Calculus I

Code:

EQ0059

Acronym:

AM I

Keywords
Classification	Keyword
OFICIAL	Physical Sciences (Mathematics)

Instance: 2013/2014 - 1S (of 01-09-2013 to 31-07-2014)

Active?	Yes
Responsible unit:	Department of Chemical Engineering
Course/CS Responsible:	Master in Chemical Engineering

Cycles of Study/Courses

Acronym	No. of Students	Study Plan	Curricular Years	Credits UCN	Credits ECTS	Contact hours	Total Time
MIEQ	89	Syllabus	1	-	6	63	162

Teaching language

Portuguese

Objectives

This course aims to endow students with fundamental knowledge on mathematics. It also aims to complete students’ education on IR defined functions, and develop the problem of primitives and function integration and study its representation

Objectives

- Understand, manipulate and apply the concepts of integration of functions of one variable and series.

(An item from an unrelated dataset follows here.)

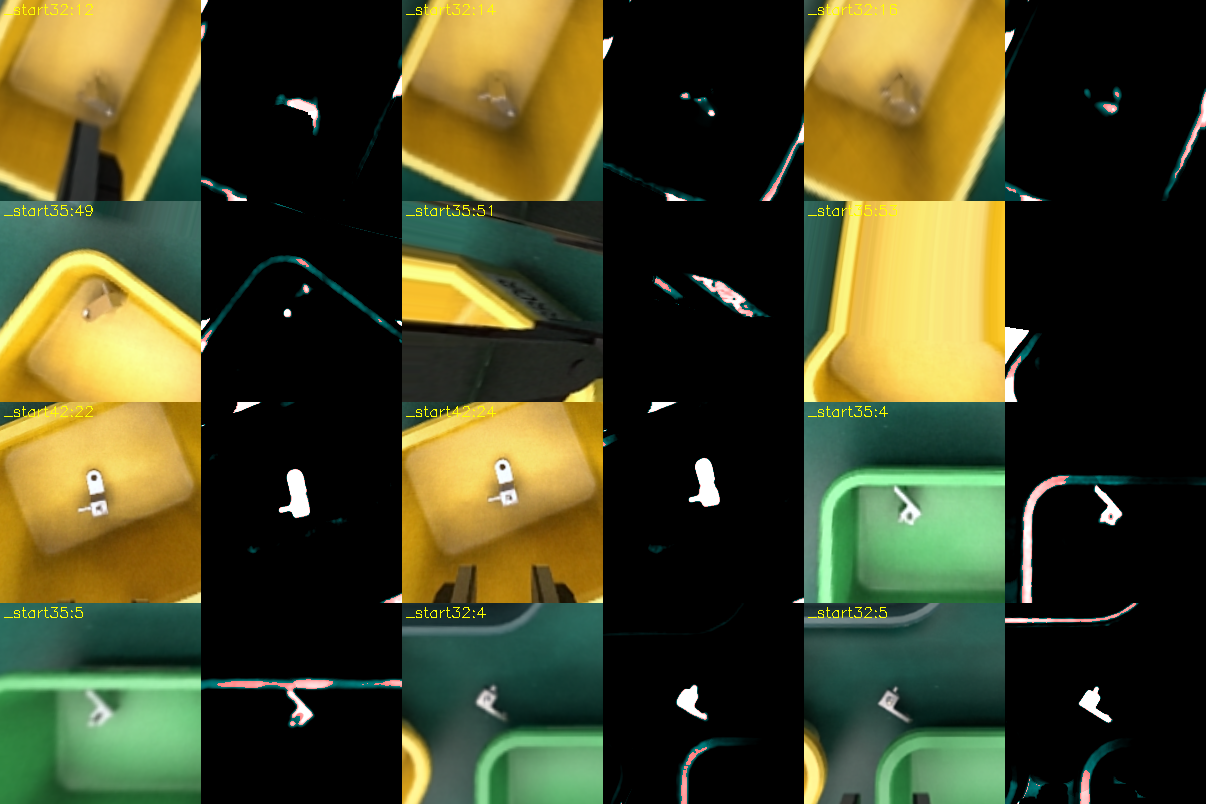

- Provide a base set of mathematical fundamental to the proper functioning of other courses of integrated Masters.

- Develop scientific and mathematical reasoning and ability to apply mathematical concepts acquired.

Learning outcomes and competences

Ability to describe the main results in the field of differential and integral calculus, the series of real numbers and the polynomial approximation of functions of one variable by use of Taylor polynomials.

Ability to identify and properly apply the techniques to use in solving problems.

Obtaining a set of fundamental mathematical tools with direct application in other courses of the integrated MSc.

Working method

Presencial

Program

1. Functions, limits and derivates Revision of concepts studied in Secondary School about functions, limits, continuity and derivation 2. Functions and differential calculus New functions and their derivation; Inverse functions and their derivation; Linear and differential approximation of a function; Maximum and minimum of a function; Indeterminate forms and L’Hôpital’s rule 3. Primitive for a function Primitive of an elementary function; Stage primitive; Primitive by substitution or change of variable; primitive of rational functions; rational substitution; Primitive of trigonometric functions; Trigonometric substitutions 4. Integral Calculus Approximate calculation of areas; Riemann sum; Integral f(x) in (a,b); Basic properties of integrals; Assessment integrals of continuous functions; mean value of f(x) in (a,b); average value theorem; Integration of discontinuous functions; Geometric application of integrals; Deduction of integral formulas; Functions defined by integrals ; Improper integrals 5. Series of real numbers Series of real numbers; Study of series by its definition; Series of non-negative terms; Series of non-positive terms; alternate series; Series of positive and negative terms 6. Taylor’s and Maclaurian series: Function approximation by polynomial; Estimate of the rest of a Taylor polynomial; Taylor’s theorem and formula Taylor’s series (or Maclaurian’s) of f(x);

Mandatory literature

João Mendonça;Matemática I (Módulo de Análise Matemática) - Apontamentos das aulas, 2007/08

Complementary Bibliography

Edwards, C. Henry; Calculus. ISBN: 0-13-095006-8
Anton, Howard; Calculus. ISBN: 0-471-48237-4
Ana Alves de Sá e Bento Louro; Sucessões e Séries, Escolar Editora, 2009. ISBN: 978-972-592-222-4

Teaching methods and learning activities

General theoretical-practical classes are based on the presentation of the themes of the course, where examples are given. The theoretical-practical classes which are divided in groups, are based on problem solving and application of the themes that have been taught during theoretical-practical classes

Evaluation Type

Distributed evaluation with final exam

Assessment Components

Designation	Weight (%)
Exame	75,00
Teste	25,00
Total:	100,00

Eligibility for exams

Students cannot skip more than 3 theoretical-practical classes (Students who were only admitted on the second phase, cannot skip more than 2 classes) Students who are repeating the course, and who were admitted to exams in the previous year do not need to attend to classes.

Calculation formula of final grade

Final Mark will be based on one of the following formulas:

FM=max(0,25*MT + 0,35*T1 + 0,4*T2, 0.5*T1+0.5*T2) or FM = max(0,25*MT + 0,75*EF,EF)

MT- Mini-tests

T1- Test 1

T2-Test 2

EF- Exam

Students who were admitted to exams in the previous years and do not want to take part of distributed assessment, final mark will be calculated as follows:

FM = 0,5*T1 + 0,5*T2 or FM = EF

Examinations or Special Assignments

Not applicable

Internship work/project

Not applicable

Special assessment (TE, DA, ...)

An exam

Classification improvement

Students can improve their grade by attending to an exam at recurso season. Final mark will be calculated as follows:

FM = max(0,25*MT + 0,75*ER, ER).

Observations

The grade of mini-tests will be the average grade of all the mini-tests. If students do not attend to one mini-test, they will earn a 0. Students cannot use calculators on mini-tests and exams.